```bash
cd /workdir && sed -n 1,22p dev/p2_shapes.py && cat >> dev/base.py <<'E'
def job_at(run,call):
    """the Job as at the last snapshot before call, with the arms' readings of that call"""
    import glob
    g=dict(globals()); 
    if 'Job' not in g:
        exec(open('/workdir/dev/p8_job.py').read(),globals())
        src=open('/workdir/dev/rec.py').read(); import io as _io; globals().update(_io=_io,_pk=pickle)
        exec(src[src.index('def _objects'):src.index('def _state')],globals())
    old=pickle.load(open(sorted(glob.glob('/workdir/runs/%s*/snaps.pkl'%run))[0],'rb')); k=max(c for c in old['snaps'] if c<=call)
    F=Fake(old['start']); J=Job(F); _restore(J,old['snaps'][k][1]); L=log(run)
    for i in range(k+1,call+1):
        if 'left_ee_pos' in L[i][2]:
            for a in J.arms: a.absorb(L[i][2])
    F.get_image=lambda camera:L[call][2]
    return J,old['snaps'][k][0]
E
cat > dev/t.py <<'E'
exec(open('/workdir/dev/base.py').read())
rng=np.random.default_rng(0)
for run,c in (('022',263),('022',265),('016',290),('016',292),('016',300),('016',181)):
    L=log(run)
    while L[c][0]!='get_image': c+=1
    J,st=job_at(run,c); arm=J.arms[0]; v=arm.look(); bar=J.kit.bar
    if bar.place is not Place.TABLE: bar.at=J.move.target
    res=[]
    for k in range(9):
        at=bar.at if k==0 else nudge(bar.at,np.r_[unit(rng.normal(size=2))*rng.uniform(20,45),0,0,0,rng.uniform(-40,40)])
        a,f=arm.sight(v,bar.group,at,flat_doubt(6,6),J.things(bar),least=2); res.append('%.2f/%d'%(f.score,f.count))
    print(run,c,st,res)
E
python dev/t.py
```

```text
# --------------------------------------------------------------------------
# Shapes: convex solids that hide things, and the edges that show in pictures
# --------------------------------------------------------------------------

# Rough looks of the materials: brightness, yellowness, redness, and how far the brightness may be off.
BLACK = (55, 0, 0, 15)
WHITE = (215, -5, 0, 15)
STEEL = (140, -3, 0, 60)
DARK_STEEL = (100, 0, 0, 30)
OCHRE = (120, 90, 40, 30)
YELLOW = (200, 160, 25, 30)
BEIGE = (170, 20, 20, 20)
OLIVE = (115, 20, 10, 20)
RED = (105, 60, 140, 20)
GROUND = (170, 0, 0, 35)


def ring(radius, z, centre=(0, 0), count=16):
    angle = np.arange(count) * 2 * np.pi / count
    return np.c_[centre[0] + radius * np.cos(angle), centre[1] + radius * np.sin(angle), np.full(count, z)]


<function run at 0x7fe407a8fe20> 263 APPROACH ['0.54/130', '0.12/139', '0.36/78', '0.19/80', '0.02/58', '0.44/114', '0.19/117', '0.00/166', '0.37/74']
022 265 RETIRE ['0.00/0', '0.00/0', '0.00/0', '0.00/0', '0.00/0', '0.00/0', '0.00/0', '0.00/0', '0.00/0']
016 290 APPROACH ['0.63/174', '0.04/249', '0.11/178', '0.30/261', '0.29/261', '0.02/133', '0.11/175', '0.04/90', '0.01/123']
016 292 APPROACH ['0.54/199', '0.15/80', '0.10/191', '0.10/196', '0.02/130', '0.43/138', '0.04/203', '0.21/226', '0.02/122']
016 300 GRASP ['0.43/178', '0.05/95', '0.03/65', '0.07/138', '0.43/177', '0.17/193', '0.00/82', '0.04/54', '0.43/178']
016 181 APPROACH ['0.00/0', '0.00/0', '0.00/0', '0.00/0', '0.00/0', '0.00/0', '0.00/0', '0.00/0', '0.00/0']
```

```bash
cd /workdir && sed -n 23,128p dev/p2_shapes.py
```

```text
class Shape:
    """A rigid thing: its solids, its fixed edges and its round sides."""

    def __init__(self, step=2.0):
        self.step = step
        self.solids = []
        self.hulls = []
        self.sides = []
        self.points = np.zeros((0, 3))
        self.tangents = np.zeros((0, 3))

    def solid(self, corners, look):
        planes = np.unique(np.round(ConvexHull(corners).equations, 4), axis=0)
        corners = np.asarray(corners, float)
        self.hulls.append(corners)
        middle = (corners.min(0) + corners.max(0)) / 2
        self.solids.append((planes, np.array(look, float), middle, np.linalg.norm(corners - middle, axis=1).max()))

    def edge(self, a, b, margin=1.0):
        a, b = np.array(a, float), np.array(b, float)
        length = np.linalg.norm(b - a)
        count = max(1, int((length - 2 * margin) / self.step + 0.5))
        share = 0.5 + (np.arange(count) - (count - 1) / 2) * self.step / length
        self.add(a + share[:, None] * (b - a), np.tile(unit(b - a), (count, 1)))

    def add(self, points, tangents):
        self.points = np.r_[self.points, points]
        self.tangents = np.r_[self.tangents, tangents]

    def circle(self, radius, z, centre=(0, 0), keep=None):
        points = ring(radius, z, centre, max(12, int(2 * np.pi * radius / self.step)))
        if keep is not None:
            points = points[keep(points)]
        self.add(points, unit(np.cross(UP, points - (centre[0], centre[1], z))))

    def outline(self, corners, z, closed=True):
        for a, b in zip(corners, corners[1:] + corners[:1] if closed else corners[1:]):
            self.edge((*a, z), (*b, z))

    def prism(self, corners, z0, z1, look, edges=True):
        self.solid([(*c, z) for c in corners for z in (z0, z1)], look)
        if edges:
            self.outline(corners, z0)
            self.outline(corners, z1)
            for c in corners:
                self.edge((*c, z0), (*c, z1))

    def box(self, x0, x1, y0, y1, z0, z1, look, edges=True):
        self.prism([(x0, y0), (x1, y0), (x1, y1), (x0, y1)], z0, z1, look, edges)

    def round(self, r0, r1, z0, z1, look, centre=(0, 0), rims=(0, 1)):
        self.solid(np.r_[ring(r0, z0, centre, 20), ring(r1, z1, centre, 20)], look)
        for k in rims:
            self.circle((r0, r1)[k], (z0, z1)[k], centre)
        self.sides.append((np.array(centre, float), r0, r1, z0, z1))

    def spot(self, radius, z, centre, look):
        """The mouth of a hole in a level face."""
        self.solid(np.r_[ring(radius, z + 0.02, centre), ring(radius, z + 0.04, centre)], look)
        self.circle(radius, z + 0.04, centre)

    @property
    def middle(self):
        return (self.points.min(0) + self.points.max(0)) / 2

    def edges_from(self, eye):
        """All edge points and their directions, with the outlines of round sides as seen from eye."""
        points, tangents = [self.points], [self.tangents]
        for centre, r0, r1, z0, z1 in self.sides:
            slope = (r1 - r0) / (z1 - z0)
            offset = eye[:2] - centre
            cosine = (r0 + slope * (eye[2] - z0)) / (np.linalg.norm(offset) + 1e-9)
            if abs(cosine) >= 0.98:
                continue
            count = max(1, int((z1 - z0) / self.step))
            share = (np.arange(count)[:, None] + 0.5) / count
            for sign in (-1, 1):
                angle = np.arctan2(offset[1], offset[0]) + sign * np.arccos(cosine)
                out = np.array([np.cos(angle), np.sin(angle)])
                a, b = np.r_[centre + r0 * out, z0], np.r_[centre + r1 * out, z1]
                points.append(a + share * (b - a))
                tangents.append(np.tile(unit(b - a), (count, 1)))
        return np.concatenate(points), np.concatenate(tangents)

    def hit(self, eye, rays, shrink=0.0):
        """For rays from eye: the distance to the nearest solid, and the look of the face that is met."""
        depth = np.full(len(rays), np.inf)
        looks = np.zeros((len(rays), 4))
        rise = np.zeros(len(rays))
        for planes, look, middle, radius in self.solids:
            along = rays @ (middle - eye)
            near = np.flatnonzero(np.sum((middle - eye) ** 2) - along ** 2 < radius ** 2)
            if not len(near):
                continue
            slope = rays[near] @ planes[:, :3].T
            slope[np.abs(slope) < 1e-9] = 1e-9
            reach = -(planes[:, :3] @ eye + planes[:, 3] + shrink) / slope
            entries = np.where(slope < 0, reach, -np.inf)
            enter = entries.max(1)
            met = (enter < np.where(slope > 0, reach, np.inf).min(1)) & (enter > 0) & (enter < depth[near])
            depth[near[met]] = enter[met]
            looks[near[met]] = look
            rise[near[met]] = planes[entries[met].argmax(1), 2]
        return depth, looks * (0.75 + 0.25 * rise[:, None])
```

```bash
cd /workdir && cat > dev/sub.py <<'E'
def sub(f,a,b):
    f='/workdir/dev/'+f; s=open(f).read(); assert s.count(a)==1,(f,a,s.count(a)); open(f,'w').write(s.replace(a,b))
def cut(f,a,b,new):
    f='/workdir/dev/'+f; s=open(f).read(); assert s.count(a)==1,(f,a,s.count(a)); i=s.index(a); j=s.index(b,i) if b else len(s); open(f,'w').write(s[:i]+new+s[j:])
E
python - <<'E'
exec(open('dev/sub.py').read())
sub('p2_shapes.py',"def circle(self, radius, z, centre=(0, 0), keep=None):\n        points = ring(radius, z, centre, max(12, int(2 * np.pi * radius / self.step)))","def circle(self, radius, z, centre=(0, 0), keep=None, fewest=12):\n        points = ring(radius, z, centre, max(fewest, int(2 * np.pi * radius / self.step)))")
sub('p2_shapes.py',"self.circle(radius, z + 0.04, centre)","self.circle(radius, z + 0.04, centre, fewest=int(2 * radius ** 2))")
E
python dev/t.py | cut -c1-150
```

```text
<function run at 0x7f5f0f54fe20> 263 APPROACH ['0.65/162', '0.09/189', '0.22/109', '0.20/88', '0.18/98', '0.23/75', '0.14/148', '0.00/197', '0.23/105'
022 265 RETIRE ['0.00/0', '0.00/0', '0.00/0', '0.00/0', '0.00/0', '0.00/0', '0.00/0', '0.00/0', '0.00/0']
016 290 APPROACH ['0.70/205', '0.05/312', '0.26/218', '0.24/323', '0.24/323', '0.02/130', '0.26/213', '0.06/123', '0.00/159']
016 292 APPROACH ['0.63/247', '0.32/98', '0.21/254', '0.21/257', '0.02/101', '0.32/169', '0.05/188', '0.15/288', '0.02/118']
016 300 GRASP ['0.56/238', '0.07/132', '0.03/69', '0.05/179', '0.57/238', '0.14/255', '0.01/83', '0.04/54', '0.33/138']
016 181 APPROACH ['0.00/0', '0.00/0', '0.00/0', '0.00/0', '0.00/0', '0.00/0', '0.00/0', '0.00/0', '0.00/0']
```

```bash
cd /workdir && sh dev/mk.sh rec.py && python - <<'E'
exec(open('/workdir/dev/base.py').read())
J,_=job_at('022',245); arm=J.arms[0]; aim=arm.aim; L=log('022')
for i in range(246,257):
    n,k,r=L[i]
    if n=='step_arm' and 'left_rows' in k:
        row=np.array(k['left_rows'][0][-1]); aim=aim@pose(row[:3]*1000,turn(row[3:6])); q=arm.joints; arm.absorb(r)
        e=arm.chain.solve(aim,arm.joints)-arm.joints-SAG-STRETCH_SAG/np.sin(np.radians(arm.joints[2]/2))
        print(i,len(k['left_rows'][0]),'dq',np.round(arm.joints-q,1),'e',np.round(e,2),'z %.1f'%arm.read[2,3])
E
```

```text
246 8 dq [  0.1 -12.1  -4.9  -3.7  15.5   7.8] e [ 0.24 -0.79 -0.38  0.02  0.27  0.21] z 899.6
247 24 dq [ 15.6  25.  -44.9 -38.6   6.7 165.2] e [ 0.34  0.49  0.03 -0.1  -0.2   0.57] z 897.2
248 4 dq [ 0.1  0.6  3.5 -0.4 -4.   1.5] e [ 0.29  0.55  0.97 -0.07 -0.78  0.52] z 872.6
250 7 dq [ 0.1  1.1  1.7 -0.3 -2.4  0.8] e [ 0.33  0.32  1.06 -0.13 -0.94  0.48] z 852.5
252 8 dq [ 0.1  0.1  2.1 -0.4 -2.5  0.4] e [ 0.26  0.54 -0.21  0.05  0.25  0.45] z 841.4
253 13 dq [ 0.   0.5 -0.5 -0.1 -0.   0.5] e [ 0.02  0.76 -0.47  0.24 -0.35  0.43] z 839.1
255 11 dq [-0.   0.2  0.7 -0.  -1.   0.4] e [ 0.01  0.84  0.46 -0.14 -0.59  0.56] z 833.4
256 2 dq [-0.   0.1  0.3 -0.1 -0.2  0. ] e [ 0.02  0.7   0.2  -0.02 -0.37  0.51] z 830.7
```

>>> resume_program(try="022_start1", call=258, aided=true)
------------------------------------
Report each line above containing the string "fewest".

sub('p2_shapes.py',"def circle(self, radius, z, centre=(0, 0), keep=None):\n        points = ring(radius, z, centre, max(12, int(2 * np.pi * radius / self.step)))","def circle(self, radius, z, centre=(0, 0), keep=None, fewest=12):\n        points = ring(radius, z, centre, max(fewest, int(2 * np.pi * radius / self.step)))")
sub('p2_shapes.py',"self.circle(radius, z + 0.04, centre)","self.circle(radius, z + 0.04, centre, fewest=int(2 * radius ** 2))")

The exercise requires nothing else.